Summary
Cisco Systems, Inc. (CSCO) filed an 8-K on February 11, 2015, to report its financial results for the second fiscal quarter of 2015, which ended on January 24, 2015. The report primarily serves to furnish the press release detailing these results, which are presented using both Generally Accepted Accounting Principles (GAAP) and non-GAAP measures. Investors should note that Cisco provides non-GAAP figures to offer a clearer view of ongoing operational performance, excluding items such as share-based compensation, acquisition-related intangibles, and other non-recurring or irregular items. The company emphasizes that these non-GAAP metrics are not a substitute for GAAP but are intended to provide useful insights into financial and business trends. A key focus for investors is Cisco's definition and use of free cash flow, which is presented as net cash from operating activities less capital expenditures. Cisco highlights its intent to return a stated percentage of free cash flow to shareholders through dividends and stock repurchases, making this a significant liquidity and shareholder return metric.
Key Highlights
- 1Cisco Systems reported its second fiscal quarter 2015 results on February 11, 2015.

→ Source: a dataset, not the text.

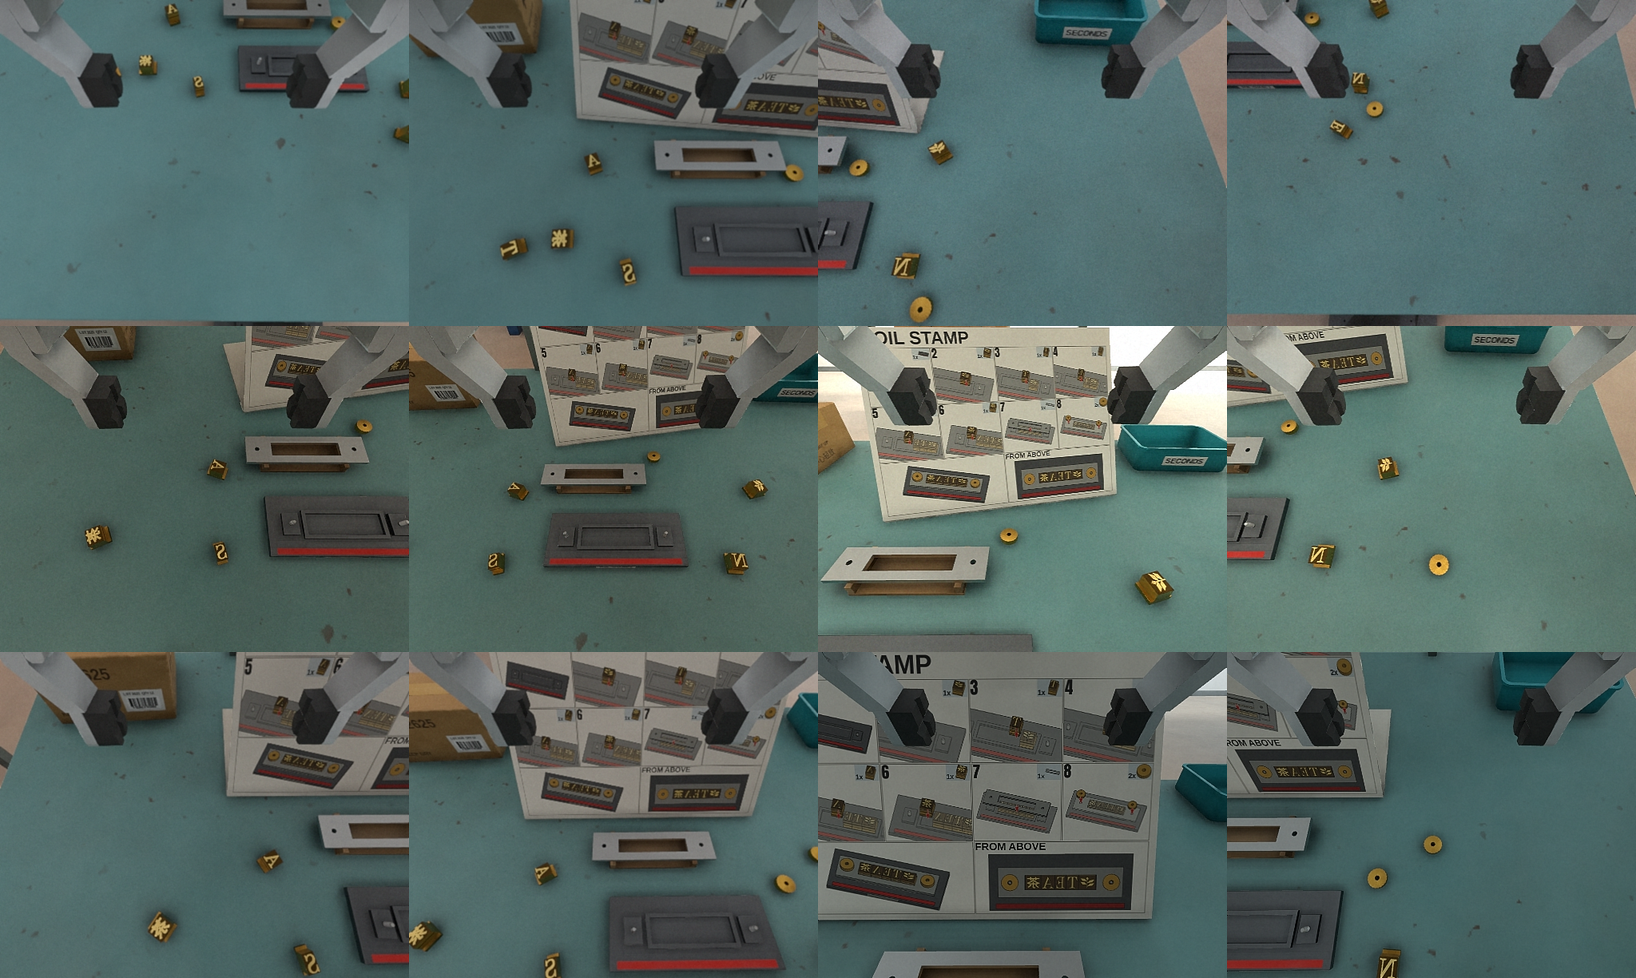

- 2The filing includes a press release (Exhibit 99.1) detailing the financial performance for the quarter ended January 24, 2015.
- 3The company presented both GAAP and non-GAAP financial measures, providing explanations for the adjustments made.
- 4Key exclusions for non-GAAP reporting include share-based compensation, amortization of acquisition-related intangibles, and acquisition/divestiture costs.
- 5Cisco defines and utilizes free cash flow (operating cash flow less capital expenditures) as a key liquidity measure.
- 6The company intends to return a portion of free cash flow to shareholders via dividends and share repurchases.